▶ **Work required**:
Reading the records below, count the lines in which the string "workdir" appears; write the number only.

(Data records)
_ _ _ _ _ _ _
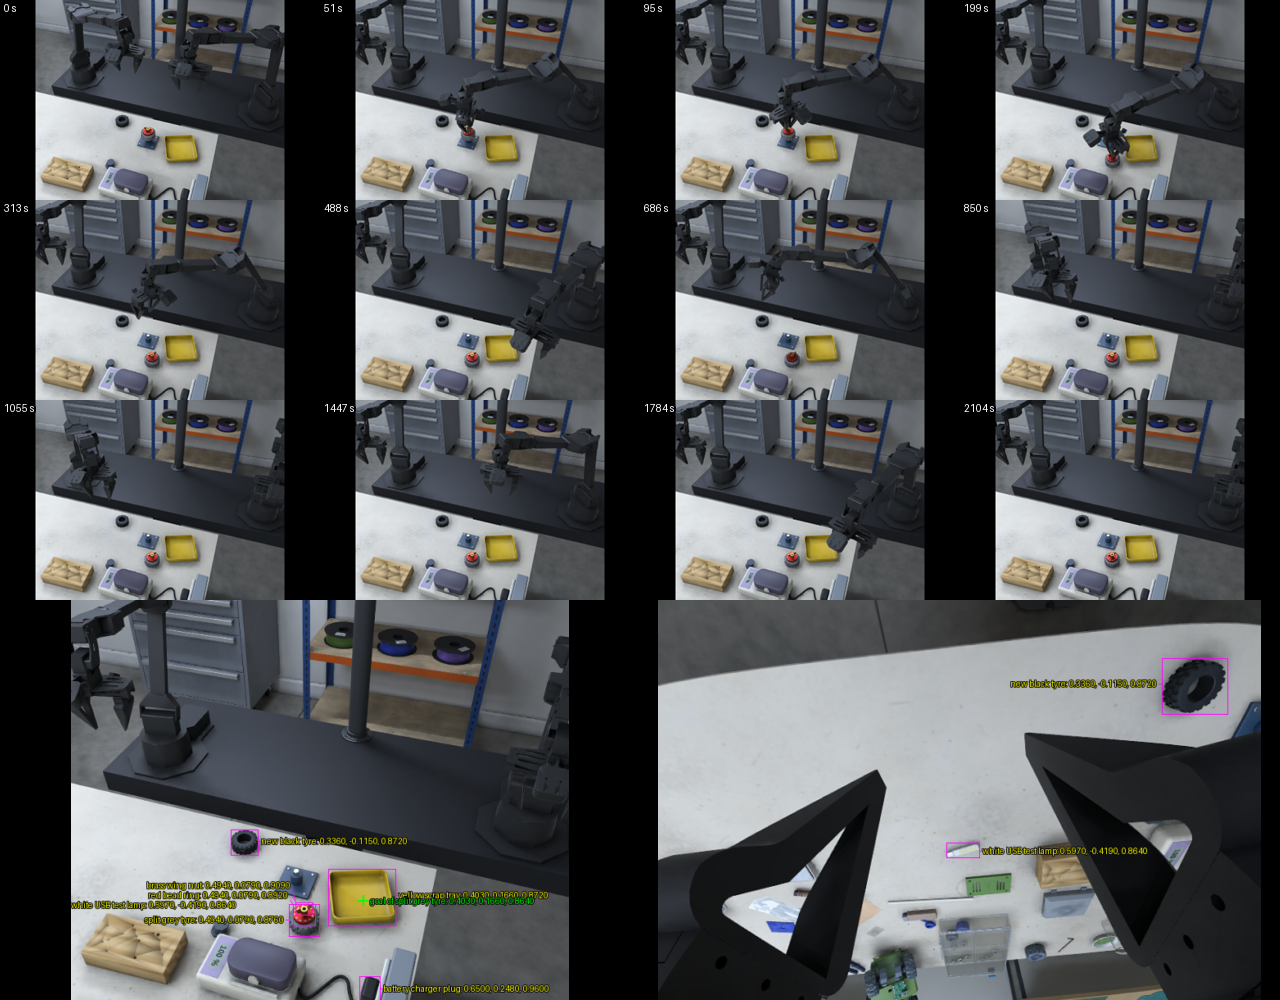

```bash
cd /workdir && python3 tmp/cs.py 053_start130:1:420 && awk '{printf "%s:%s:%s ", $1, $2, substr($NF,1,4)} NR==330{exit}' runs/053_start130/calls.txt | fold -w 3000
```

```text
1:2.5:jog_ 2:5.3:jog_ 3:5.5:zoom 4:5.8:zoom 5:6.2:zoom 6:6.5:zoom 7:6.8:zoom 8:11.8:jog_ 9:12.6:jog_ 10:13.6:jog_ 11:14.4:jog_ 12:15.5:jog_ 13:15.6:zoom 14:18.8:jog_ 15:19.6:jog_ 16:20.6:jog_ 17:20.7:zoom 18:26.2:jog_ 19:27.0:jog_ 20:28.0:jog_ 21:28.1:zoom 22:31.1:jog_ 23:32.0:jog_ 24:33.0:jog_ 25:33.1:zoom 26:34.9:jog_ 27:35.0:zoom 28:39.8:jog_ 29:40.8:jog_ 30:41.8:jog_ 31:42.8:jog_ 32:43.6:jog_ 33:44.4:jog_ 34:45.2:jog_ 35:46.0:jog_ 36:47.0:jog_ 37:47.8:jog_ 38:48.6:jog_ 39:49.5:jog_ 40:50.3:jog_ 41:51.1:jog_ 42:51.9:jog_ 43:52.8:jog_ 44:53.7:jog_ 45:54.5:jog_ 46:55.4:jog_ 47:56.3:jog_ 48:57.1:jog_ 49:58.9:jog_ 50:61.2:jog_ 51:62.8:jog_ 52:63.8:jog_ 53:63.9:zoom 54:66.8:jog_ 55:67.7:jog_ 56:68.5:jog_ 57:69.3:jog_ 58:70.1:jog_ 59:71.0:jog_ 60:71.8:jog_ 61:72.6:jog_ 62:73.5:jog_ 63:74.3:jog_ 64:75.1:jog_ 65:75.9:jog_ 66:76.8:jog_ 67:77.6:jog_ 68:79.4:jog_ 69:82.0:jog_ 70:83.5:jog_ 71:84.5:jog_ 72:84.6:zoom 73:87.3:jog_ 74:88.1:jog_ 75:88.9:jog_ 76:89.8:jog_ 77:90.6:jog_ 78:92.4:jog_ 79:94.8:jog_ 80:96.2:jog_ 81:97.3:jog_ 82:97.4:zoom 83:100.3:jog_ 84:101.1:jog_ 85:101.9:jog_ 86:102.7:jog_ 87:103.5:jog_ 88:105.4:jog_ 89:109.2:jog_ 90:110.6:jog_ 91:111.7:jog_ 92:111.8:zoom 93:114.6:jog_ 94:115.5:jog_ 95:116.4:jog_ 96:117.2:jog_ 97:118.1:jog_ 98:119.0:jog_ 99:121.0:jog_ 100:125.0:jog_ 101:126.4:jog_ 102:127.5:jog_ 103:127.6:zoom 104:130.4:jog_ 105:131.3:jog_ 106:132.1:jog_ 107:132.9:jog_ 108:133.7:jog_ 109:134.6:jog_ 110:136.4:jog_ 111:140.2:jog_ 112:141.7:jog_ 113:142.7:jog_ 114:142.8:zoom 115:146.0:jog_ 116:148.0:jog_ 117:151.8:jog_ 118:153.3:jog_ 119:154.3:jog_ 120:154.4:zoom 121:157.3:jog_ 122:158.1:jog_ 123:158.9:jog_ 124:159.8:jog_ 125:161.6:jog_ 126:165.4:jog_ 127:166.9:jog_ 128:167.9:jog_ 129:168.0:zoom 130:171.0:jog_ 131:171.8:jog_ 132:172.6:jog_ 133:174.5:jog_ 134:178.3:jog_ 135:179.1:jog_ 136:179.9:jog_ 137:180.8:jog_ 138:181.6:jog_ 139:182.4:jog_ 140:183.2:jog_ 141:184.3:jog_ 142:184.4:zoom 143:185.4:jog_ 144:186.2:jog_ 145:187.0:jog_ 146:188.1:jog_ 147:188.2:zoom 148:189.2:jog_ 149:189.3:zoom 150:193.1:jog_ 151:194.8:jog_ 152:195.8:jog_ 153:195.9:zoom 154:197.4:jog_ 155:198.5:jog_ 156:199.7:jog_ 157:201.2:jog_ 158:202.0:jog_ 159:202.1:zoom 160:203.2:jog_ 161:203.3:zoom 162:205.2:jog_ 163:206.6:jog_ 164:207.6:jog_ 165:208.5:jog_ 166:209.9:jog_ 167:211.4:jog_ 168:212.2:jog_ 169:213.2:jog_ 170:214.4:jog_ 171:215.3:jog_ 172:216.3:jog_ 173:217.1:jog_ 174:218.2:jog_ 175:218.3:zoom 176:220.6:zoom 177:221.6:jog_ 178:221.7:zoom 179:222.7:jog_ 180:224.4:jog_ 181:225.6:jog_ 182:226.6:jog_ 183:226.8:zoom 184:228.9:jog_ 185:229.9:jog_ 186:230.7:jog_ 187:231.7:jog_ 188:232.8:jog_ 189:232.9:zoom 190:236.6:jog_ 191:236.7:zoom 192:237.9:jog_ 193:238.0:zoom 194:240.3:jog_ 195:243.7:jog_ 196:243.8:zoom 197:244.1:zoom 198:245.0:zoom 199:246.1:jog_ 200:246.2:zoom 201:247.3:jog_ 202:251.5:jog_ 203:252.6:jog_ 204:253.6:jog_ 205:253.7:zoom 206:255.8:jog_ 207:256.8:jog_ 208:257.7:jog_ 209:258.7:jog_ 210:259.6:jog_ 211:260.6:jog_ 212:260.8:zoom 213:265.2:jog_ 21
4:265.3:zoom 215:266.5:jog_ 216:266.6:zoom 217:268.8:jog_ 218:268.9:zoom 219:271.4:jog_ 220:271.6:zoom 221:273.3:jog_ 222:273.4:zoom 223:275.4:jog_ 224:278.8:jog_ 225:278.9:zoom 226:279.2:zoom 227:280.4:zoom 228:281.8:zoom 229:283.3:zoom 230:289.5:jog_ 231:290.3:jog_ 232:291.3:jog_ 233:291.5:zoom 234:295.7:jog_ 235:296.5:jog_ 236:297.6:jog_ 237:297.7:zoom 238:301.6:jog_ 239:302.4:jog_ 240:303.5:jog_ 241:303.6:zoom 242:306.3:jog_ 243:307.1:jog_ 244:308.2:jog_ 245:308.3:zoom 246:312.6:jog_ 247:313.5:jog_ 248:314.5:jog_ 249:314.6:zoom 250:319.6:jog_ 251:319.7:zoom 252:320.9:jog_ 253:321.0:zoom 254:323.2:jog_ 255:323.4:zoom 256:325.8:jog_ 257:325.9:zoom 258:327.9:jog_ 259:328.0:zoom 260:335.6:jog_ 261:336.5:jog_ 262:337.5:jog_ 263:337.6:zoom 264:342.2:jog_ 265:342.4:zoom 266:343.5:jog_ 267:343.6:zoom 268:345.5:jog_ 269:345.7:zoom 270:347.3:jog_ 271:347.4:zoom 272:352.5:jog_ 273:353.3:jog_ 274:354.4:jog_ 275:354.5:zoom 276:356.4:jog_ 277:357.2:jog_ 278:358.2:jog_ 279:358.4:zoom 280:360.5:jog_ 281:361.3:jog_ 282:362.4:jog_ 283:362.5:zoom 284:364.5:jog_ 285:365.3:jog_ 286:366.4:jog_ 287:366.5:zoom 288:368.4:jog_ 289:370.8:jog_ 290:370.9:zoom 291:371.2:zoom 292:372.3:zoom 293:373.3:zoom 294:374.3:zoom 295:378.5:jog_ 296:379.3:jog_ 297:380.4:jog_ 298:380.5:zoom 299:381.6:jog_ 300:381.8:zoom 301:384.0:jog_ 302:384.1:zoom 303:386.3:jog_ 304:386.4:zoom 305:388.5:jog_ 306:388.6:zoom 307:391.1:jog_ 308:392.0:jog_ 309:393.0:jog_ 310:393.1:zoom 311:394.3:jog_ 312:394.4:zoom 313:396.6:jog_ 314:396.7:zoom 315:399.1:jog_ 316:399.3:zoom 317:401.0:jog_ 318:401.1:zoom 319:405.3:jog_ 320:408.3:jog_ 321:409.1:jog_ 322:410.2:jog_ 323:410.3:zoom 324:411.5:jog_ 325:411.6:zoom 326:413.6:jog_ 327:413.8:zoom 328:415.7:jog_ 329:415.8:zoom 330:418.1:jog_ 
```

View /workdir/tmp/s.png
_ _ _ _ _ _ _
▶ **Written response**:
2